The chief executive, in this instance, has decided to continue in the hot seat, pending a decision by the speaker of the National Assembly (who owes her office to Gilani’s party).
Last week’s unprecedented development, which has the inherent potential to derail the system, is not easily explained.
A convicted PM holding fort may be a first, but it is certainly not a legal jigsaw puzzle alone - as some would have us believe. Swirling in the maelstrom is an intense political drama.
Consider this. The superior judiciary led by Iftikhar Chaudhry has a grouse against the ruling Pakistan People’s Party government led by President Asif Zardari, who reneged on his promise to restore it following its sacking by military ruler Pervez Musharraf, who feared it would stall his presidential ambition for re-election in the fall of 2007.
The strongman helped himself to a controversial re-election and subsequently, imposed Emergency, a measure he topped by sending home “independent” judges just when they were poised to decide on the legality of his re-election.
Eventually, Musharraf was forced to resign after Zardari shrewdly used support from arch rival Nawaz Sharif, who had his own scores to settle with the dictator, to threaten him with impeachment.
Just before Chaudhry was dismissed by Musharraf a second time in 2007, the top judge had stayed the so-called National Reconciliation Ordinance (NRO) - a decree passed by Musharraf under which more than decade-old corruption cases against Zardari and his two-time prime minister wife Benazir Bhutto were quashed as part of a future power-sharing deal with the strongman.
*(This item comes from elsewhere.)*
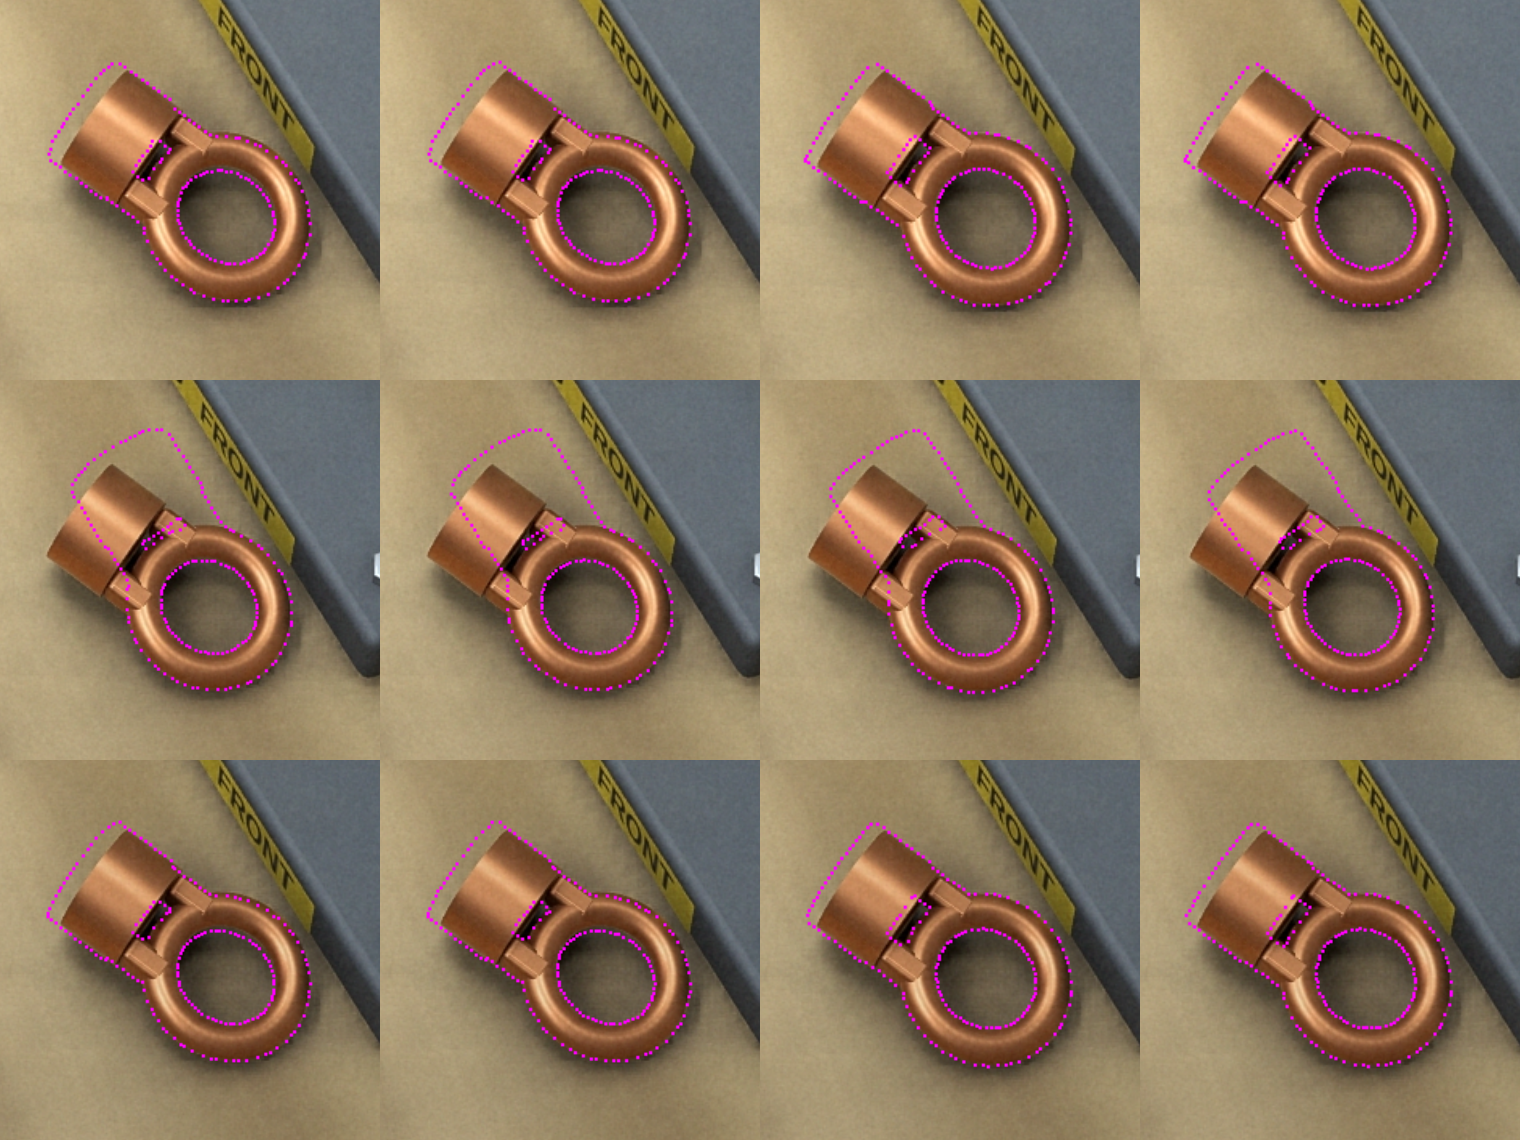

Zardari is also said to have a personal grudge against Justice Chaudhry, who in the past ignored the former’s pleas for early hearing, when he was in jail over corruption charges after Benazir had been ousted from power during an earlier stint.
In an alleged payback, Zardari let the deposed judiciary cool its heels until a popular revolt led by lawyers and the opposition forced his hand in 2009.
The restored judiciary took little time in hearing petitions in the NRO case and, on December 16, 2009, passed a verdict declaring it null and void.
Significantly, it directed the PPP government to reopen the cases forthwith - including an order to write a letter to the Swiss authorities to proceed against President Zardari.
For more than two years now, the PPP government has defied the orders citing presidential immunity, prompting the apex court to start contempt proceedings against the prime minister earlier this year.
Gilani appeared before the Supreme Court bench thrice, declaring his inability to follow the orders. Elsewhere, he pledged not to “ditch” his president and party, even if that meant going to jail.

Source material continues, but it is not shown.